Accord encadrant les relations individuelles de travail
du 18 janvier 2024
ENTRE
Renault s.a.s., ACI Villeurbanne, Alpine Cars, Alpine Racing, Ampere SAS, Ampere Cléon, Ampere Electricity, Ampere Software Technology, Manufacture Alpine Dieppe, Qstomize, Sofrastock International et Société de Véhicules Automobiles de Batilly
Représentées par M. XX Directeur des Ressources Humaines France
ET
Les organisations syndicales ci-dessous :
C.F.D.T. représentée par MXX
C.G.T. représentée par M. XX
C.F.E./C.G.C. représentée par M. XX
F.O. représentée par M. XX
PREAMBULE
Dans la volonté d’accompagner la transformation de Renault Group ainsi que la mise en œuvre, à compter du 1er janvier 2024, de la nouvelle convention collective de Branche de la Métallurgie, un accord de méthode a été conclu en juillet 2022, afin d’encadrer la négociation d’un Socle Social Commun au sein de Renault Group en France. Ce projet comportait différents champs de négociation, dont celui intitulé « Relations individuelles et organisation de travail ». Conformément aux engagements pris, la direction a convié les Organisations Syndicales Représentatives (OSR) à un Groupe de Réflexion Paritaire (GRP) au mois de novembre 2023 afin de leur présenter une étude exhaustive des droits existants actuellement dans chaque société du Socle Social Commun, en matière de relations individuelles de travail.
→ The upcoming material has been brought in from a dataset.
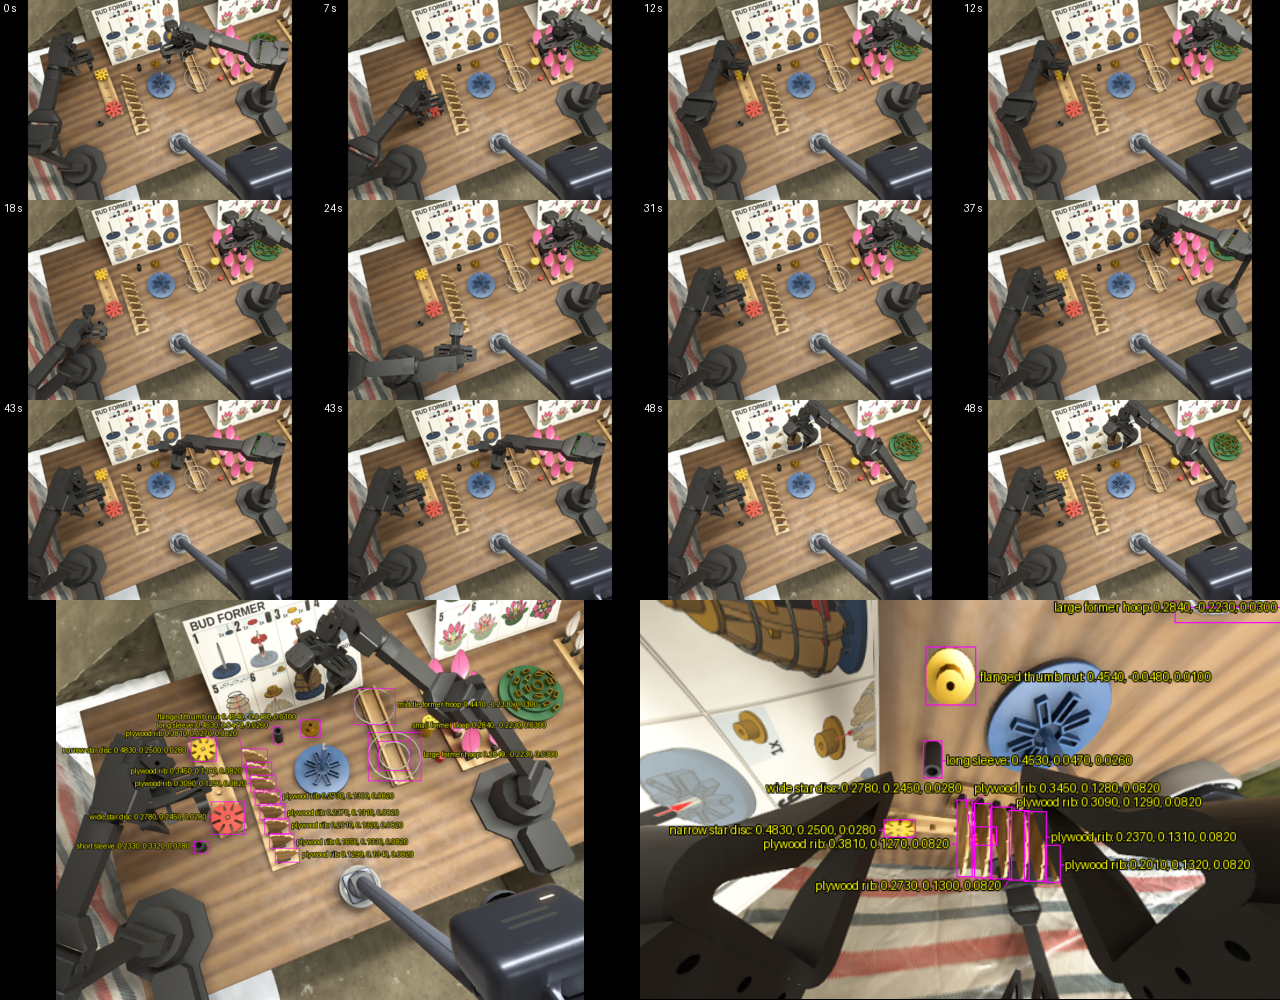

Lors de ce GRP, il a été fait le constat :
De l’existence de droits qui sont dans leur principe assez homogènes mais différents dans leur quantum entre les entreprises dépendant de la convention collective de la Métallurgie ;
D’écarts de pratique plus importants entre les sociétés relevant de la convention précitée et celles n’en relevant pas.
Compte tenu de la nécessité de prévoir rapidement de nouvelles mesures pour les Salariés des entreprises de la branche Métallurgie en vue de l’entrée en vigueur de la nouvelle convention collective, il a été fait le choix d’ouvrir la présente négociation en intégrant, à ce stade, les seules entreprises du Socle Social Commun relevant de ladite convention. Les parties sont convenues que pour les autres sociétés du Socle Social Commun pourront engager des discussions afin d’étudier la faisabilité d’une convergence avec les mesures du présent accord. C’est dans ce contexte que des réunions de négociation se sont tenues, le 23 novembre et le 6 décembre dernier. L’ambition a été de créer au bénéfice des Salariés concernés des droits en début, en cours et en fin de carrière guidés par les principes directeurs suivants :
Avoir des droits homogènes, à la fois entre les entités du périmètre du présent accord mais également entre les statuts,
Maintenir ou ouvrir des droits utiles aux Salariés dans leur quotidien de travail et également, leur permettre une meilleure adéquation vie professionnelle et personnelle,
Prévoir des règles simples, lisibles et accessibles à tous.
Sommaire
TOC \o "1-4" \h \z \u Chapitre 1 – Définition de l’Ancienneté et congés supplémentaires PAGEREF _Toc155947755 \h 4
Article 1.1 – Définition de l’ancienneté PAGEREF _Toc155947756 \h 4
Chapitre 1 – Définition de l’Ancienneté et congés supplémentaires liés à l’ancienneté
Lors du GRP du mois de novembre dernier, il a été observé que l’ancienneté était définie différemment d’une société à l’autre. Le même constat a été fait concernant les congés d’ancienneté qui sont en plus alloués de manière différenciée en fonction du statut des Salariés. Suivant les principes directeurs de simplicité qui ont guidé cette négociation et dans la philosophie d’homogénéisation qui préside à la constitution du Socle Social commun, les parties sont convenues que les Salariés du périmètre devaient bénéficier d’une définition unique de l’ancienneté ainsi que de la même attribution de jours de congés d’ancienneté.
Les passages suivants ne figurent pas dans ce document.